The suspects, Francois-Vivier Gagnon, Genevieve Vaillancourt, Vanessa L'Ecuyer and Roxanne Belisle, turned themselves in to authorities Friday.
They appeared in Montreal court via video conference on Saturday to face charges of hoax regarding terrorist activity, which means they were accused of inciting fear of terrorism _ not committing a terrorist act.
The charge carries a maximum sentence of five years in prison.
"The Crown must prove these were actions that would cause fear from the public... that terrorist activities were committed," Robert La Haye, a well-known Quebec criminal lawyer, said in an interview.
"It doesn't mean that they are being charged with committing terrorist activities."
They were also charged with conspiracy and mischief of over $5,000, while Gagnon was charged with possession of a prohibited weapon for a knife.
Smoke bombs were set off at several metro stops at the height of rush hour Thursday morning, forcing the entire subway system to shut down and causing a major headache for commuters.
A merchants' association and a conservative economic think-tank have estimated the incident cost Montreal several million dollars in lost productivity.

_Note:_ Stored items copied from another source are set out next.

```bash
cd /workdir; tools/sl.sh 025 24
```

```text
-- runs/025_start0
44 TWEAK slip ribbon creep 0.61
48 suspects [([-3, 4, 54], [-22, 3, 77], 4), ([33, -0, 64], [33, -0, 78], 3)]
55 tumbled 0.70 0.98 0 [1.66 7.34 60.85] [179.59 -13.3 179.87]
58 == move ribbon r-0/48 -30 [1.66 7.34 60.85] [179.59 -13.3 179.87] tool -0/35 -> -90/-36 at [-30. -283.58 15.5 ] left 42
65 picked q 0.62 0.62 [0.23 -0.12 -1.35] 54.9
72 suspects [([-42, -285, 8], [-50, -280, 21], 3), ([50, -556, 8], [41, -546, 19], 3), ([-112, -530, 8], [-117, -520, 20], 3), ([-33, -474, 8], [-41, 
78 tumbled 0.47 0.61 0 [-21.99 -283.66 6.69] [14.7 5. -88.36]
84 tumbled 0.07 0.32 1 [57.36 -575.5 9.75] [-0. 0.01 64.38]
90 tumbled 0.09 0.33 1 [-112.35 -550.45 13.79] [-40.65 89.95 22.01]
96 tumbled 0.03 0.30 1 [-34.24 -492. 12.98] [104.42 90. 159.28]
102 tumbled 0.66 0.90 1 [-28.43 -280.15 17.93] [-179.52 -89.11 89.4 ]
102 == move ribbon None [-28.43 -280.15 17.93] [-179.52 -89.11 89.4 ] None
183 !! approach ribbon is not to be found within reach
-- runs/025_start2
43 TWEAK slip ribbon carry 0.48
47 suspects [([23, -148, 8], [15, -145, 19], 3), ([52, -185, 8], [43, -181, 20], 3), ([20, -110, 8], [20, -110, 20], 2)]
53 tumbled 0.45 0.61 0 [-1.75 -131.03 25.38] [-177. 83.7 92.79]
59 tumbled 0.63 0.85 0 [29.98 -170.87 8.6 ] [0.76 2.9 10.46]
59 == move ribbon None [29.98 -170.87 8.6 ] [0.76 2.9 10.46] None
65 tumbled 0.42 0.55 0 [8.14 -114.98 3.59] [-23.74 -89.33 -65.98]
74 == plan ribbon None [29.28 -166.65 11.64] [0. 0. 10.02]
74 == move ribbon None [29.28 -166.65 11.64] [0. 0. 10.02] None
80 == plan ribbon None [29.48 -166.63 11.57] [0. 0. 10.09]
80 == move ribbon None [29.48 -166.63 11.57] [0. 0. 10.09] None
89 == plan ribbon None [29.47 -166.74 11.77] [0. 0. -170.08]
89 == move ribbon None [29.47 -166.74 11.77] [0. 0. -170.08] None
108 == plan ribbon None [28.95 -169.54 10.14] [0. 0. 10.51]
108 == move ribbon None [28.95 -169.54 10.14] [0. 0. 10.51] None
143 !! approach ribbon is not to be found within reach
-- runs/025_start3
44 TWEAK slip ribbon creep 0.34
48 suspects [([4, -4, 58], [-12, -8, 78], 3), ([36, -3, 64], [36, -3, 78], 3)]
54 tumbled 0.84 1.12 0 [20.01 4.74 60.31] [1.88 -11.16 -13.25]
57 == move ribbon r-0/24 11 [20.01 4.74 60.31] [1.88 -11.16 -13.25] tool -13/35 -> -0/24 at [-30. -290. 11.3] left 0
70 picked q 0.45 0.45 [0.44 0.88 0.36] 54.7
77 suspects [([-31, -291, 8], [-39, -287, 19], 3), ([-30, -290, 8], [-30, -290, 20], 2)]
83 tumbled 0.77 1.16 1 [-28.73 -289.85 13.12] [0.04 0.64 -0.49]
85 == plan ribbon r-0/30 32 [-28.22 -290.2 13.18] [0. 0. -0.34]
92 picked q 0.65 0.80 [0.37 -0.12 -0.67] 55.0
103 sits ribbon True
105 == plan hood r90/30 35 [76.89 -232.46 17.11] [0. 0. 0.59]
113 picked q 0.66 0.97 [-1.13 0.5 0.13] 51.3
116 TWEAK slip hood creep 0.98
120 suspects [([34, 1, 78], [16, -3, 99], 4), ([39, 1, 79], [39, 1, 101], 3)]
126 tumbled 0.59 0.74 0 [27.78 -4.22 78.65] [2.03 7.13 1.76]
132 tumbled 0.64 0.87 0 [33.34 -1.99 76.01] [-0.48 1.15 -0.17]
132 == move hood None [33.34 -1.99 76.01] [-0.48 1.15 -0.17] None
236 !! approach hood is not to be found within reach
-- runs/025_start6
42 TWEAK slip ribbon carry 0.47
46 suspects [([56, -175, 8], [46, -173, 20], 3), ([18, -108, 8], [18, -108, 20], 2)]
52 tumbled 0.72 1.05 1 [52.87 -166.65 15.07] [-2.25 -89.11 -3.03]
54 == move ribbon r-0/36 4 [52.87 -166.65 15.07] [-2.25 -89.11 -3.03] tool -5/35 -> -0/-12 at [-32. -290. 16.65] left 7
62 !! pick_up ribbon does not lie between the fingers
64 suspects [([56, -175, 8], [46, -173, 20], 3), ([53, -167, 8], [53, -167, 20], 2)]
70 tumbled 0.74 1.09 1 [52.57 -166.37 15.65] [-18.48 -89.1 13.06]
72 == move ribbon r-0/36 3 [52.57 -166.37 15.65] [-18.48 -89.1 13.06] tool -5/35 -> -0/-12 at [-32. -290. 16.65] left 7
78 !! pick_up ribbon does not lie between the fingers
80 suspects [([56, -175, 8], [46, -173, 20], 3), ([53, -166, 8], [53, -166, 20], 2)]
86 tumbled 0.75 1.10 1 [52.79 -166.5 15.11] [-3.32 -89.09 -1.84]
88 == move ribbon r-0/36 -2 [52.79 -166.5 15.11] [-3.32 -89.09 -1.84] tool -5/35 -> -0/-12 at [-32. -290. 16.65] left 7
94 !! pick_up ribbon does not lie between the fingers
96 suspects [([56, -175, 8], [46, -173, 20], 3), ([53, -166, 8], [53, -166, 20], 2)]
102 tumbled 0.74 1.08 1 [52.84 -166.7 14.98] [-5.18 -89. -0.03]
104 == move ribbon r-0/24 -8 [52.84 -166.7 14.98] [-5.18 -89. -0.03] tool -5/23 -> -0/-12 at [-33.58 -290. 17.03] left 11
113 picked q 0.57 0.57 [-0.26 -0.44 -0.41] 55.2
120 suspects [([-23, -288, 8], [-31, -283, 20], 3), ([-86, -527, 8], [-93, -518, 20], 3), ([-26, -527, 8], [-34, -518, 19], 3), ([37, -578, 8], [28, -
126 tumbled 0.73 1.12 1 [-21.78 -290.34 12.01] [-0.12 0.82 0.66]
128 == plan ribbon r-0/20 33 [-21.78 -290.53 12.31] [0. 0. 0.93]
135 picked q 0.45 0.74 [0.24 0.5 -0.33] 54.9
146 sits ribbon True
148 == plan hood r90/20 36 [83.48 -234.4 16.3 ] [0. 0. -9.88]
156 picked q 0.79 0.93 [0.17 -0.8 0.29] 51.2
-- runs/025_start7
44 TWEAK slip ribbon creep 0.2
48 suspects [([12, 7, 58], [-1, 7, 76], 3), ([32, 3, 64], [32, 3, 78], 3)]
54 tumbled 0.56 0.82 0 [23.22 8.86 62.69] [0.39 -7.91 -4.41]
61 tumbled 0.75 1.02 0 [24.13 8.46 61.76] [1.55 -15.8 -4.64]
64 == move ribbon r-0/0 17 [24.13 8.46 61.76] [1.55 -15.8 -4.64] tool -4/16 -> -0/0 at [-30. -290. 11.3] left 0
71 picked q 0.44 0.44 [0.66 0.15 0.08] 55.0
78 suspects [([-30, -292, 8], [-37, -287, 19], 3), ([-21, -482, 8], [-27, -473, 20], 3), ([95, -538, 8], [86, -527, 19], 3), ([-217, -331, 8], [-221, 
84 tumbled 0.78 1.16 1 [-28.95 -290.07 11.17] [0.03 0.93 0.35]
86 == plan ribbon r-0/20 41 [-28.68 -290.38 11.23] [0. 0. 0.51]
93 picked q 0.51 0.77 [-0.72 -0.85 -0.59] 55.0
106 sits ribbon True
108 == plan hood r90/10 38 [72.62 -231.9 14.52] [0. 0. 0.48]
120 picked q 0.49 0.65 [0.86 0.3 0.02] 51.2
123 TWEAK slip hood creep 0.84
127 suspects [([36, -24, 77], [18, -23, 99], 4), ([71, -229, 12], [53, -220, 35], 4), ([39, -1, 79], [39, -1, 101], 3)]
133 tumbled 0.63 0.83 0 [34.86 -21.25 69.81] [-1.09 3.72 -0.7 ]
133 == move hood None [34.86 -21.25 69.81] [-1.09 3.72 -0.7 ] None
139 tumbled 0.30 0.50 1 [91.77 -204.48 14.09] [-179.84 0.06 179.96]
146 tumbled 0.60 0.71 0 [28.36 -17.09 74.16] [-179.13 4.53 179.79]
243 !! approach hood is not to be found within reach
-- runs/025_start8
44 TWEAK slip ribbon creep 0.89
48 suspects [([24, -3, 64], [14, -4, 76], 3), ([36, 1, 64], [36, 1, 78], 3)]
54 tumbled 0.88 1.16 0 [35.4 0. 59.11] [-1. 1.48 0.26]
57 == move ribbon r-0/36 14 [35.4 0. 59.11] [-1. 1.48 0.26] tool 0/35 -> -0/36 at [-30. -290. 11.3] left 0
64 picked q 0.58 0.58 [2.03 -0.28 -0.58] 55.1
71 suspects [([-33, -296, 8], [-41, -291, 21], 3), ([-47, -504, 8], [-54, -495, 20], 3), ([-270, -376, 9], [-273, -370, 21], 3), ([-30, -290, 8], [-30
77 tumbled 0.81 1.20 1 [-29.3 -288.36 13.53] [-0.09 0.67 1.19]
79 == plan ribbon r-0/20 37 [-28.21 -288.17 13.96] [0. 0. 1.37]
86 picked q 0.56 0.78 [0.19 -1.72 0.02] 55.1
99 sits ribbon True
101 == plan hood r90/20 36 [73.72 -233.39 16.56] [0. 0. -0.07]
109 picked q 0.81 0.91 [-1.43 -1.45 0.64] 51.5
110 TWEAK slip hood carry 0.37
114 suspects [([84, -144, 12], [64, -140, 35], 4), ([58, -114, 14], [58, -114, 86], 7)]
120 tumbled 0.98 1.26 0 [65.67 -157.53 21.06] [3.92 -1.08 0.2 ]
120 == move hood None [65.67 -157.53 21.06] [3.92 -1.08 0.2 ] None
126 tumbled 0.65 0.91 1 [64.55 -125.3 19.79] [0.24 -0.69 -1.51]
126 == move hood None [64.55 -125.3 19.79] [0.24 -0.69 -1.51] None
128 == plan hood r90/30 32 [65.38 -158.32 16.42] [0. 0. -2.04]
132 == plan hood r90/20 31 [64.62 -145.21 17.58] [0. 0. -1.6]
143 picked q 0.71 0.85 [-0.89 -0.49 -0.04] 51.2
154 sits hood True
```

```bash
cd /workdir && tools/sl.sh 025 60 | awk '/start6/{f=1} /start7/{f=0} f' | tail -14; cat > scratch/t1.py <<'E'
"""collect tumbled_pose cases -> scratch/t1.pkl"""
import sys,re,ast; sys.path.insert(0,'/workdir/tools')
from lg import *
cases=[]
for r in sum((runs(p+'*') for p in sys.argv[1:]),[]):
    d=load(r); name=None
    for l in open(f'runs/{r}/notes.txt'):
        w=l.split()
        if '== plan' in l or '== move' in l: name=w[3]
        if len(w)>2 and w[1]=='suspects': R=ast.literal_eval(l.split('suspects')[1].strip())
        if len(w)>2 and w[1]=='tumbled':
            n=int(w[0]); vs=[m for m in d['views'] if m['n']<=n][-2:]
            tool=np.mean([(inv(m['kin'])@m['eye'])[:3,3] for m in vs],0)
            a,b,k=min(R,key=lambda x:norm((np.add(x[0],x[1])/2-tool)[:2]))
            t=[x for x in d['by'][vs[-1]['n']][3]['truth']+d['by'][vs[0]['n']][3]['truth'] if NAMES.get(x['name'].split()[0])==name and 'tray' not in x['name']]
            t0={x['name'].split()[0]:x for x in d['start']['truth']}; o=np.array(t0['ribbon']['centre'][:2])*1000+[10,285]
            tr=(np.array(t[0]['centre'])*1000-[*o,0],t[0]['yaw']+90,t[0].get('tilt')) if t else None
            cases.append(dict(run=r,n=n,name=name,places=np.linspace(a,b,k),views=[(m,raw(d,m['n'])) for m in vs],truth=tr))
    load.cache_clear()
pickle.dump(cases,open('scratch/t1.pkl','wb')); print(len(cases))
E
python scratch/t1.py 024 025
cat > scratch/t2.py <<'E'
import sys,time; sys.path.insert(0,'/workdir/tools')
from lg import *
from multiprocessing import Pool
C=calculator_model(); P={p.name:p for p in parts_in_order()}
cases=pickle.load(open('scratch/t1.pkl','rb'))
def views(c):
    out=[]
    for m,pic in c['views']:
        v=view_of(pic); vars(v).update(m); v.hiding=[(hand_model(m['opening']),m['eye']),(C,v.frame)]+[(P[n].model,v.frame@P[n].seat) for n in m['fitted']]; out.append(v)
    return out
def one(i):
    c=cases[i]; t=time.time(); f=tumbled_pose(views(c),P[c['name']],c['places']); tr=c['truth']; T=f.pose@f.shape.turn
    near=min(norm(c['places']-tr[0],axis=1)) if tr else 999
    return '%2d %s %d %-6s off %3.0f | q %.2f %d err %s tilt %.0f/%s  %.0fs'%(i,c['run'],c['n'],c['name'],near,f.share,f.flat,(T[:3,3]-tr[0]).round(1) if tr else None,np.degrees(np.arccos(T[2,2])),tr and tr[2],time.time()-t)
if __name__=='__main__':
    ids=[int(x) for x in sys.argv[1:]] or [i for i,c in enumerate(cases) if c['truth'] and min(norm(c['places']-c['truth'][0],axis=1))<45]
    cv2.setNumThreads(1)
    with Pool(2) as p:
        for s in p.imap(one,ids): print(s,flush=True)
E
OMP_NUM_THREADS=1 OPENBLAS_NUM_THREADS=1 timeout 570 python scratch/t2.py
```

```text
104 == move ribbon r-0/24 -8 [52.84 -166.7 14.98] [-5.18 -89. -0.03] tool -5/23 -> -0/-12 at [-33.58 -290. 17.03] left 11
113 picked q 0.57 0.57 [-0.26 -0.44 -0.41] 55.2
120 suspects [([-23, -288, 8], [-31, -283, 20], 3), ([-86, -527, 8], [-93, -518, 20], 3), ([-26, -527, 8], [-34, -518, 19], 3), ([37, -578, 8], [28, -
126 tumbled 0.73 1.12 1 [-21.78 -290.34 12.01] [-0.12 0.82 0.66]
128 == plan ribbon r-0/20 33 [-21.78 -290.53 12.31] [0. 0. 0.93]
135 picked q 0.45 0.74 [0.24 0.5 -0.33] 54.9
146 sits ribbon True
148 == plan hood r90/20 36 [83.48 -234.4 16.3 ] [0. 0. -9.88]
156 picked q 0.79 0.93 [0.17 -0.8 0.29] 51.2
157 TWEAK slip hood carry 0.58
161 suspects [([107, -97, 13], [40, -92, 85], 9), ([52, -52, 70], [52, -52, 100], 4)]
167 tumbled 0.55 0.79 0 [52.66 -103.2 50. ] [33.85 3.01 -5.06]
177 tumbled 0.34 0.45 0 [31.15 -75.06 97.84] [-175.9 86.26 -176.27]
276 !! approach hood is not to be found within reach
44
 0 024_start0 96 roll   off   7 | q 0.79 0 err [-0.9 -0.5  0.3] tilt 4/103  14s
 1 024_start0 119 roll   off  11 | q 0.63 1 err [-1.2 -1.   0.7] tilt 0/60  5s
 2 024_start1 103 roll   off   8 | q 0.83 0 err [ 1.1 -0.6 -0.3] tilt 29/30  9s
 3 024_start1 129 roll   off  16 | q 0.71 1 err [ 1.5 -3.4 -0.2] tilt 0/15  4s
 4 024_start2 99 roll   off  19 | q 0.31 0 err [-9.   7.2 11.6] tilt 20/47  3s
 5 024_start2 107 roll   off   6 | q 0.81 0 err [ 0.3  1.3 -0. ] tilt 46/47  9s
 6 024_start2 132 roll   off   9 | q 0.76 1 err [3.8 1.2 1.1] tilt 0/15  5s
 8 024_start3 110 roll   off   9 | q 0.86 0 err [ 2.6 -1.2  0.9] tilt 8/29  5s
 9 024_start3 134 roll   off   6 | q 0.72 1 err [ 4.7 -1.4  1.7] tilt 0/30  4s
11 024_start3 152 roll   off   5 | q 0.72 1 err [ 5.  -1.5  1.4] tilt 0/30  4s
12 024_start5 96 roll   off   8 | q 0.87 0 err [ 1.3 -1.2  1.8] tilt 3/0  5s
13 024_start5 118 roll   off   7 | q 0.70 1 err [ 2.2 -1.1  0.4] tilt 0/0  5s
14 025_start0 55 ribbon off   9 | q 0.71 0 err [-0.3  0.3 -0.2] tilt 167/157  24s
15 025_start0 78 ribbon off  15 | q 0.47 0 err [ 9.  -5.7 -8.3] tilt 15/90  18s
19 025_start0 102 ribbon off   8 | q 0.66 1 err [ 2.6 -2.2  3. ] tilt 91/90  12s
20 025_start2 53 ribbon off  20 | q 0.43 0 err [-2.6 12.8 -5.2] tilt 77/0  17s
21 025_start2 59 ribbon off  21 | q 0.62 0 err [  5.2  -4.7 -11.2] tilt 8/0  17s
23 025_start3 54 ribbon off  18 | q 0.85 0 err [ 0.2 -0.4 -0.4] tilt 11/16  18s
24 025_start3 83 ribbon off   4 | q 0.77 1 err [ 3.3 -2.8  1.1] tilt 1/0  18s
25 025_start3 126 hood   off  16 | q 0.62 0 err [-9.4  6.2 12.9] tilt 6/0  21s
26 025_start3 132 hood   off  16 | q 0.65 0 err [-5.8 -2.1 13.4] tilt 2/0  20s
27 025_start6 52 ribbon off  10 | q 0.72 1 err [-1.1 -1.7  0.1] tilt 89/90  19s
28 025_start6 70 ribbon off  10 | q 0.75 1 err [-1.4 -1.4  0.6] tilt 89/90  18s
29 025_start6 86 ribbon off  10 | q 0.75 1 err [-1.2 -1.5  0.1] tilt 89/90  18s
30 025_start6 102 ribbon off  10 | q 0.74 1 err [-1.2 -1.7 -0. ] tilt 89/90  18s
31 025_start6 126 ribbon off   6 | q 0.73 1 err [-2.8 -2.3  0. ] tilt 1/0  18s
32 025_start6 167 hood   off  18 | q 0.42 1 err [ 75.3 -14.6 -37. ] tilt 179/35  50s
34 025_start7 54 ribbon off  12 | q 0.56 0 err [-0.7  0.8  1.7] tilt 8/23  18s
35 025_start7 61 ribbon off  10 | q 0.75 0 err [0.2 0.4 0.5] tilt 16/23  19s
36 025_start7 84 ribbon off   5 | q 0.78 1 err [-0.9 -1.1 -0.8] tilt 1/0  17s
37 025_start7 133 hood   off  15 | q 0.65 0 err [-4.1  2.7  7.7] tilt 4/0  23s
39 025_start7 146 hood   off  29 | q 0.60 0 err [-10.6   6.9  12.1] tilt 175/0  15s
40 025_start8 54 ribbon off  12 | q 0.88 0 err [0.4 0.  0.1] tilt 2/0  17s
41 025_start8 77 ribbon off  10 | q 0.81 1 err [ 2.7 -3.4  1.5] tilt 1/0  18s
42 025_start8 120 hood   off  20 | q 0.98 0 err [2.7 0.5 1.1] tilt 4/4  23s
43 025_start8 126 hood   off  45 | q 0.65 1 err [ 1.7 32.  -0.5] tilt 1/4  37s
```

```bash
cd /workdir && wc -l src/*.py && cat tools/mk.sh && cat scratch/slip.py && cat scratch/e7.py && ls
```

The suspects were detained for the weekend and are scheduled to appear in court again on Monday.
Meanwhile, a radical student group, which has been highly critical of the student federations leading the fight against the tuition-fee increases, called for a rally in front of the Montreal courthouse during their appearance.
"It is only through the continuity, expansion and intensification of the movement that we can aspire to a fairer society," the group, called Force etudiante critique, or Critical Students Forces, said in a post on its website.